Больше всего ей нравились те тропинки, которые поднимались в горы, петляя через вересковые поля, и приводили к вершине какого-нибудь осыпающегося утеса, где она могла остановиться и занести ногу над пропастью. Вдалеке, над деревьями, кланявшимися на ветру, над плоскими, пыльными равнинами, взмывали стаи облаков, прилетавших из-за горизонта. Занеся ногу над пустотой, она подавалась вперед, навстречу волнам ветра, и воображала, будто тонет в воздушном просторе; у нее начинала кружиться голова, и в блаженном ужасе она длила эти минуты неопределенности, борясь со своим извечным желанием продолжить, броситься вперед.

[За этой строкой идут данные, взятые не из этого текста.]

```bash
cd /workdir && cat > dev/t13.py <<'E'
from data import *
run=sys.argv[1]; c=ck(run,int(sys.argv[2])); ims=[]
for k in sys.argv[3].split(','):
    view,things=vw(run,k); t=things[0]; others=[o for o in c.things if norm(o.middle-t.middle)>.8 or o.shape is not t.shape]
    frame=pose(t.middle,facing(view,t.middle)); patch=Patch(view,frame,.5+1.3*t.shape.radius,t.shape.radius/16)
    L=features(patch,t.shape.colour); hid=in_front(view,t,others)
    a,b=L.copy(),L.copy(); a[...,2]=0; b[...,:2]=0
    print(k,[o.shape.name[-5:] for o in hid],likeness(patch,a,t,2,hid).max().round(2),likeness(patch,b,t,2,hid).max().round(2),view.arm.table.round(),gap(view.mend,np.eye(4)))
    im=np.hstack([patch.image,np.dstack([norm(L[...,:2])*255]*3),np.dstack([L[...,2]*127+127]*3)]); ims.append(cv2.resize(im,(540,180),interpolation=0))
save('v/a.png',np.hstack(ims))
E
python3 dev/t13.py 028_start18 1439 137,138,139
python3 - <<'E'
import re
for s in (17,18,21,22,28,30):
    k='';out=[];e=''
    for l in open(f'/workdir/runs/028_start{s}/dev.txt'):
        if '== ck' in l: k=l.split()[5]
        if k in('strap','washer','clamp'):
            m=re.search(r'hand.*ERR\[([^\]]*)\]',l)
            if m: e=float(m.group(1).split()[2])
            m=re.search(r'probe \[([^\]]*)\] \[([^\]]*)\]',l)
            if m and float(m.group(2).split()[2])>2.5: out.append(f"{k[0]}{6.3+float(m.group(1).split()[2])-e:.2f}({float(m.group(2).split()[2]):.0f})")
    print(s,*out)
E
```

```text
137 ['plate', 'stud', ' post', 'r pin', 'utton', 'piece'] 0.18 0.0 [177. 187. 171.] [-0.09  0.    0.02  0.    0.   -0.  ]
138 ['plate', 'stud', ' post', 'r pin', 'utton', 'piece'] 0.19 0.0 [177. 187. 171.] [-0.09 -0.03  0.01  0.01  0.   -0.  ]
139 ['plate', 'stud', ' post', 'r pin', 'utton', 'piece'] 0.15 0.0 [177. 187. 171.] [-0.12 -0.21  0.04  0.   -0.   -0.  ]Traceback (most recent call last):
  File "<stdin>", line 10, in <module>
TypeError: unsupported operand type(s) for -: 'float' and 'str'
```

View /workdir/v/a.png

Она бежала до тех пор, пока не переставала чувствовать под собой ноги, пока прошлое и настоящее не растворялись, оставляя одну только Найму, на которую взирал тревожно шумевший лес, – ее подхлестывало безрассудное желание бежать еще быстрее, мчаться под облаками и чувствовать у себя в груди огонь; изредка перед концом тропы ей казалось, будто она высвободилась из темницы собственного тела и на какой-то волнующий миг стала солнечным лучом, устремленным к небу. В этом чувстве было скорее любопытство, чем неутоленность, скорее жажда движения, чем страх перед неподвижностью. Между тем она знала и страх, и неутоленность. Сидеть сложа руки она не привыкла, но при этом терпеть не могла заниматься сбором чая, а с началом учебного года впадала в тоску.

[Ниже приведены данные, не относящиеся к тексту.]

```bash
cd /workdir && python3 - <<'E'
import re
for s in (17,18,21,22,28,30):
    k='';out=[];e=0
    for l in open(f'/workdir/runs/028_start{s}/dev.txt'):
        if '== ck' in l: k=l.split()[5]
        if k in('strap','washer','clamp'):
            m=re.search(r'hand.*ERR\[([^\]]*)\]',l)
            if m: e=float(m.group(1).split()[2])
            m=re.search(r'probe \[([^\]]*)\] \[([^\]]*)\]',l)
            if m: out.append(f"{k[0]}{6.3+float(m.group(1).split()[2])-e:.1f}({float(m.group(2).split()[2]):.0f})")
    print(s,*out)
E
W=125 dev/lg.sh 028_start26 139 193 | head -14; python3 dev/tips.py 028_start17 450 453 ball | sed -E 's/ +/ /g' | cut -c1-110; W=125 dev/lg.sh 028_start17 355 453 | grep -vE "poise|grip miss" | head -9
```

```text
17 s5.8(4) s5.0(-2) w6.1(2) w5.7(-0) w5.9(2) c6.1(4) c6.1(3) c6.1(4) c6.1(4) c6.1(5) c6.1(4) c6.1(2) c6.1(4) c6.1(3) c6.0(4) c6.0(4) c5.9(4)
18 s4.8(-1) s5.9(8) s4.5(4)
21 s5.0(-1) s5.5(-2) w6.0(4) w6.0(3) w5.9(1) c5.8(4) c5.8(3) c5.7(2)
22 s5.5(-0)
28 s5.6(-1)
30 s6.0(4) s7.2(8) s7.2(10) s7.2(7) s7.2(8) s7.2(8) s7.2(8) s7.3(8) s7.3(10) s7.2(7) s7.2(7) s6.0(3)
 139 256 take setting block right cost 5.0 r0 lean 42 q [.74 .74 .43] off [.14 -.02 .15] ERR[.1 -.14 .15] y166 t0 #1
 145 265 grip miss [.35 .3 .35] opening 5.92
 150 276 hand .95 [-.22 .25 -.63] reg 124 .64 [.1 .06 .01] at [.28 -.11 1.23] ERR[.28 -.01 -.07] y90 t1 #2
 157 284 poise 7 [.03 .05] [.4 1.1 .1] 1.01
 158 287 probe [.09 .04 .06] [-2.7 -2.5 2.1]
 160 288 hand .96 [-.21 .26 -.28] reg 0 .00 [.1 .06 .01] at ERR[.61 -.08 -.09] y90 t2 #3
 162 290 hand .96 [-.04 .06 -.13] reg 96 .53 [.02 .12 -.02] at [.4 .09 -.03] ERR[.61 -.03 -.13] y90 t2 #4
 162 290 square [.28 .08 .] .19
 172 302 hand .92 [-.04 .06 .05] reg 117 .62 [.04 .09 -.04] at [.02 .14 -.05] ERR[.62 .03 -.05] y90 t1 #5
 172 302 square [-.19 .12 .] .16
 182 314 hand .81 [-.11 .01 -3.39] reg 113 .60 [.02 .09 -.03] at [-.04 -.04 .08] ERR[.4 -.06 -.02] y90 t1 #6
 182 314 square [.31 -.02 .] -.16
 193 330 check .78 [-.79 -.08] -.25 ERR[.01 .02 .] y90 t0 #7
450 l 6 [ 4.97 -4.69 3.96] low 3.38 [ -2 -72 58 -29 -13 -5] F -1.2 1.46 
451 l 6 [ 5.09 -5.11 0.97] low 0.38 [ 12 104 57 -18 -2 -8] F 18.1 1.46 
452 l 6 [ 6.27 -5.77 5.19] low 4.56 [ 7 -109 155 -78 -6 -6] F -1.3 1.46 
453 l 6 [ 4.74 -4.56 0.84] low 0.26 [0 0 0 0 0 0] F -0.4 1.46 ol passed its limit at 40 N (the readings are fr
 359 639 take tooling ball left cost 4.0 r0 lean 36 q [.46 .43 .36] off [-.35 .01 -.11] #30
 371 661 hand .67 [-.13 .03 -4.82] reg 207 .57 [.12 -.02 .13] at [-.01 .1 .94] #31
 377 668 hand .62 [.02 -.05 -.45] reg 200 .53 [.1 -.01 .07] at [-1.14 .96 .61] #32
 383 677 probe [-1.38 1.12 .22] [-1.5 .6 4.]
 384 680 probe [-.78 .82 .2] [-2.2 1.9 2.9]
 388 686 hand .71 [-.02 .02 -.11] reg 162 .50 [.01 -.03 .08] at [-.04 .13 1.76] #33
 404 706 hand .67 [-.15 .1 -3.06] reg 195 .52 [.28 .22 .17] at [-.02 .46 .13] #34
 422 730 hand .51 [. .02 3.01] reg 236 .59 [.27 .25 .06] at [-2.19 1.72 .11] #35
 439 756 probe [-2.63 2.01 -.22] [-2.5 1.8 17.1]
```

По мере взросления Найма замечала, как друзья женятся на подругах, как юноши перенимают отцовское ремесло, а девушки повторяют судьбу своих матерей. Казалось, никто не покидал обжитых мест, никто не сходил с проторенных дорог. Она продолжала бегать по лесу и в свои девятнадцать, и в двадцать два, продираясь на четвереньках сквозь колючий кустарник или карабкаясь вверх по речным берегам. Дети дразнили ее «мвендавазиму»; сборщицы чая не принимали за свою. К тому времени «мкондо» перестало быть для нее просто игрой; оно, единственное, давало возможность убедиться, что ты жива.